Meskipun memiliki gaya kepemimpinan yang berbeda, Paus Leo XIV tetap melanjutkan komitmen Paus Fransiskus terhadap solidaritas dan pembelaan terhadap kelompok yang terpinggirkan. Hal ini menunjukkan adanya kesinambungan nilai-nilai dan visi dalam kepemimpinan Gereja Katolik Roma.
Kardinal Robert Prevost Terpilih jadi Paus Baru
Sebelumnya seperti yang diketahui, Kardinal asal Amerika Serikat Robert Francis Prevost baru saja terpilih Paus ke-267 sebagai pemimpin Gereja Katolik sedunia dengan mengambil nama Paus Leo XIV.
Robert Francis Prevost terpilih melalui proses konklaf yang berlangsung sejak Rabu (7/5) hingga Kamis (8/5) lalu di Kapel Sistine di Vatikan.

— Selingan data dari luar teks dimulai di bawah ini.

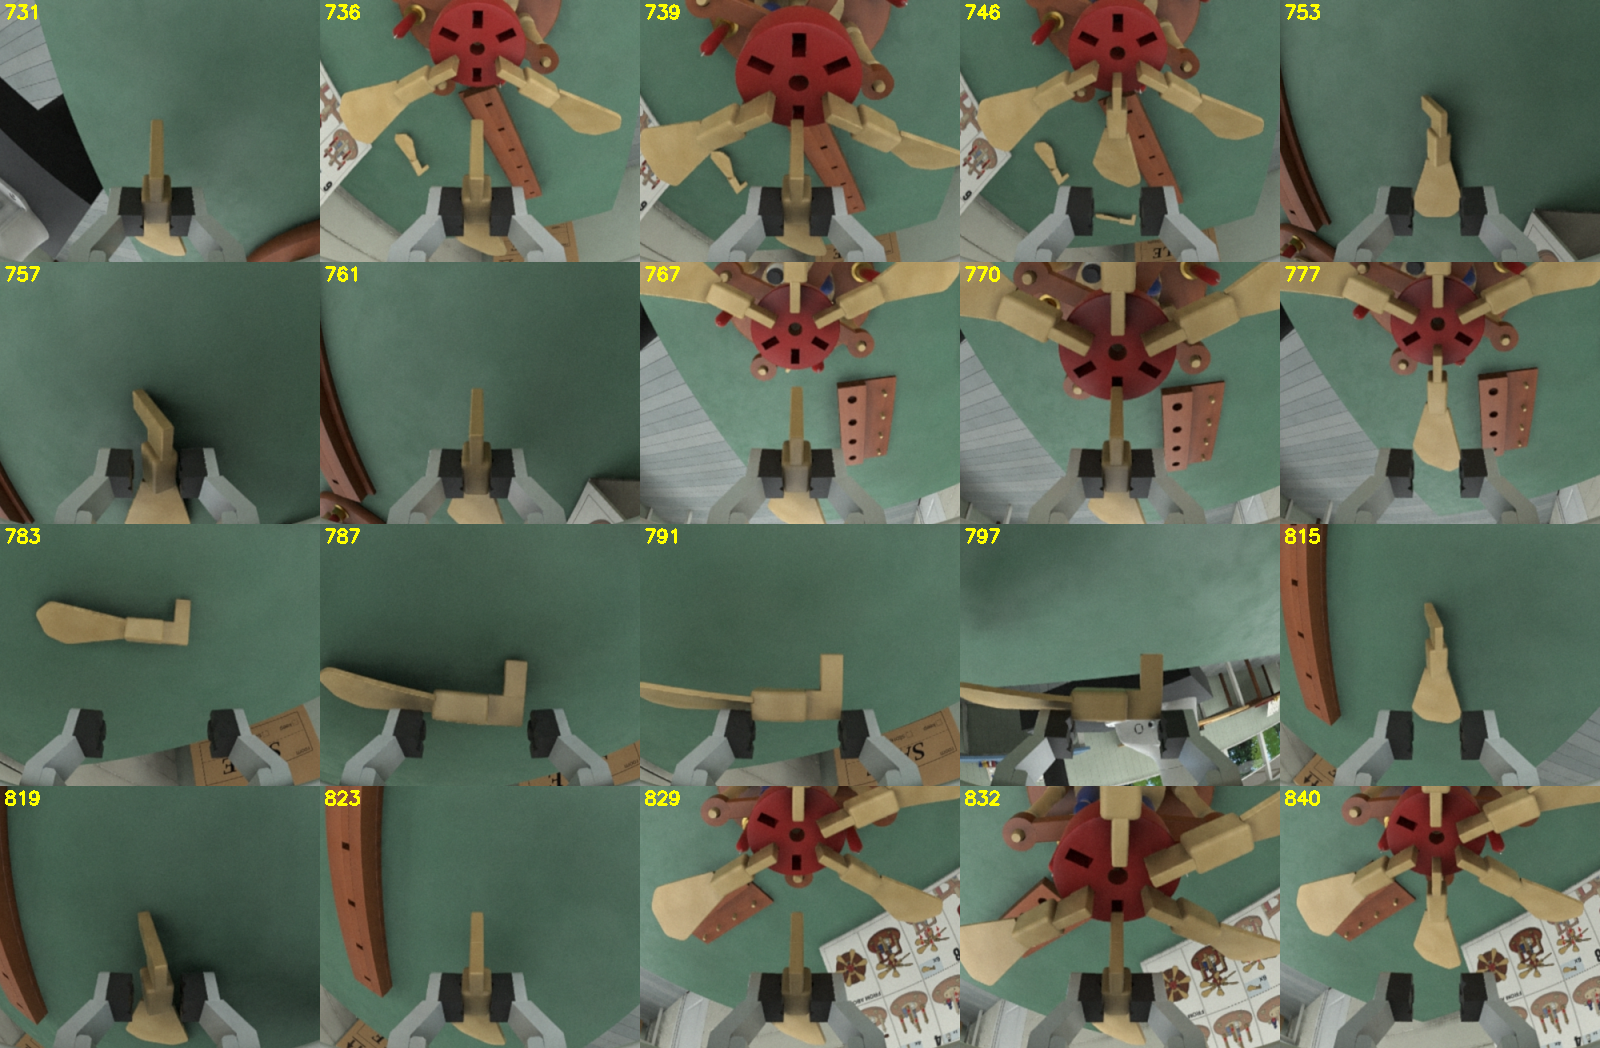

Konklaf dilaksanakan untuk memilih pengganti Paus Fransiskus yang wafat pada 21 April lalu. Proses yang penuh rahasia ini diikuti oleh 133 kardinal dari berbagai negara, termasuk dari Indonesia yaitu Uskup Agung Jakarta, Kardinal Ignatius Suharyo. Sejak sebelum konklaf, muncul sederet nama yang dianggap mempunyai peluang besar sebagai pemimpin Katolik sedunia tersebut.
Setelah asap putih muncul dari cerobong Kapel Sistine, lonceng juga dibunyikan di Basilika Santo Petrus pada pukul 18.07 waktu setempat. Berdasarkan pantauan dari siaran langsung The Guardian, puluhan ribu orang berkumpul di Alun-Alun Santo Petrus Vatikan menunggu sosok Paus baru.